Marines

PRIVATE FIRST CLASS
HENRY GURKE, USMC (DECEASED)

Medal of Honor Citation

Henry Gurke was born in Neche, North Dakota, on 6 November 1922. Baptized in the Lutheran Church, he attended the local schools. After graduation from high school in 1940, he entered the Civilian Conservation Corps (CCC) in July and was stationed in Larimore, North Dakota. He stayed in the CCC until October 1941 and rose to the position of Assistant Leader, then returned to Neche where he drove a two-ton truck until his enlistment in the Marine Corps on 15 April 1942.

Private Gurke went through recruit training at the Marine Corps Recruit Depot San Diego, then went into the 2d Separate Pack Howitzer Battalion of the 22d Marines and was in C Battery only one month before shipping overseas on the SS Lurline on 30 July 1942 - three and a half months after his enlistment in the Marines. He landed at Apia, Upolu, British Samoa, one month later. Within two weeks the 3d Battalion, 22d Marines, with Pvt Gurke's battery attached, went to Uvea Island of the Wallis Islands to relieve the 3d Battalion, 7th Marines, which left to rejoin the 1st Marine Division then engaged in the grueling fight for Guadalcanal. In September, Pvt Gurke was transferred to Company D, 3d Raider Battalion. After four months at Wallis, the Raiders left for Pago Pago, American Samoa, stayed there about three weeks, then moved south to Espiritu Santo in the New Hebrides, landing there in January 1943.

The following month the Raiders went over to Guadalcanal for a few days en route to the Russell Islands. This was not to be the hoped-for and long-prepared-for combat though. Pavuvu Island in the Russells was occupied without opposition by PVt Gurke's battalion from 21 February to 18 March. The battalion returned to Espiritu Santo in March and on 1 August 1943, the six-foot, one-inch, 179-pound Marine was promoted to private first class.
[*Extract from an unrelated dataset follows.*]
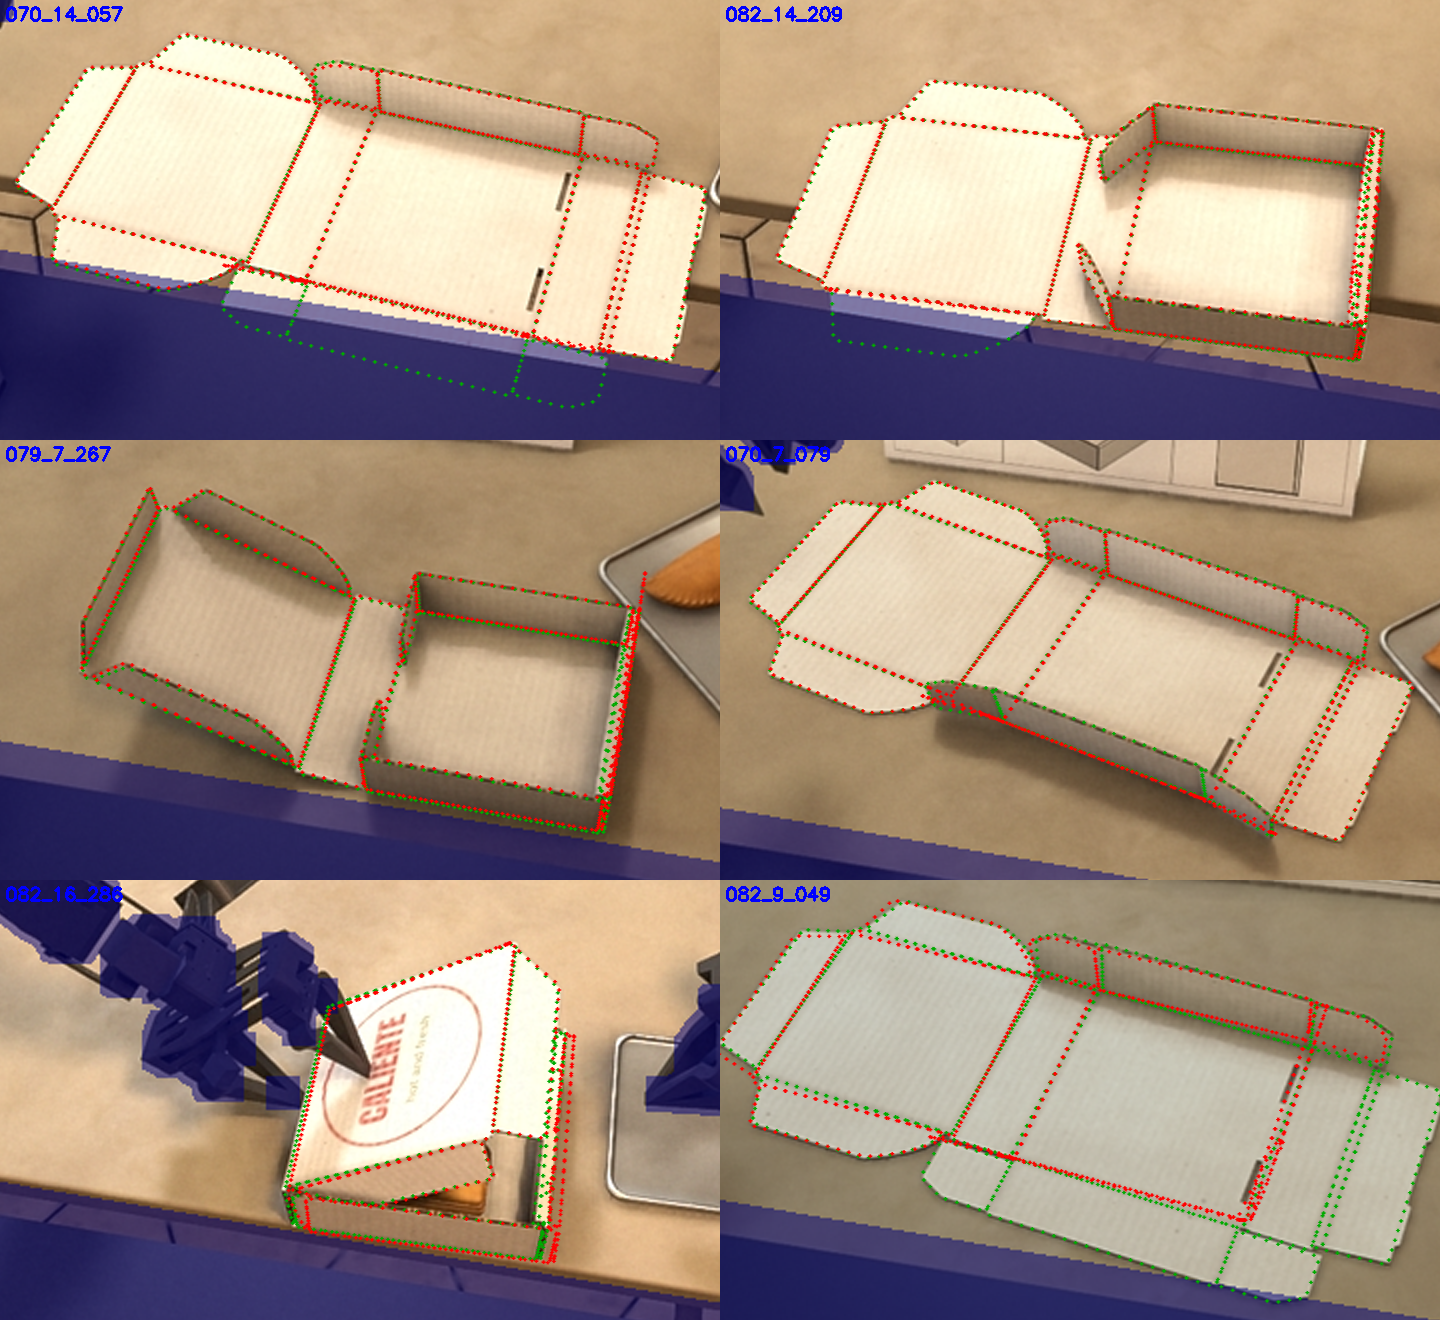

Transferred to Company M, 3d Raider Battalion, 2d Raider Regiment of the I Marine Amphibious Corps in June, PFC Gurke was at Noumea, New Caledonia, in October and finally met the enemy at Bougainville in November. He "celebrated" his 21st birthday on 6 November and three days later gave his life for a fellow Marine and for the country he had served well for the past nineteen months.

Private First Class Gurke was in a shallow two-man foxhole with a fellow Marine, a Browning Automatic Rifle-man (BAR-man), around dawn of 9 November, delivering a fierce stream of fire against the advancing Japanese in defense of a vital road block in the area near Empress Augusta Bay. Judging from the increased ferocity of the enemy grenade attack, that the enemy was determined to annihilate him and his buddy because of the fierce effective fire they were rendering, PFC Gurke roughly thrust his companion aside when a Japanese grenade landed in their foxhole and threw himself on the deadly missile. For his unswerving devotion to duty and uncommon valor in the face of the enemy, President Franklin D. Roosevelt, posthumously awarded the Medal of Honor to PFC Gurke.

The medal was presented to his parents at ceremonies in the Navy Department on 31 May 1944. The Assistant Secretary of the Navy made the presentation in the name of the President.

The body of PFC Gurke was originally buried at Bougainville, later moved to Munda, New Georgia, and then to Finschhafen, New Guinea, and was finally returned for burial in Union Cemetery, Neche, North Dakota.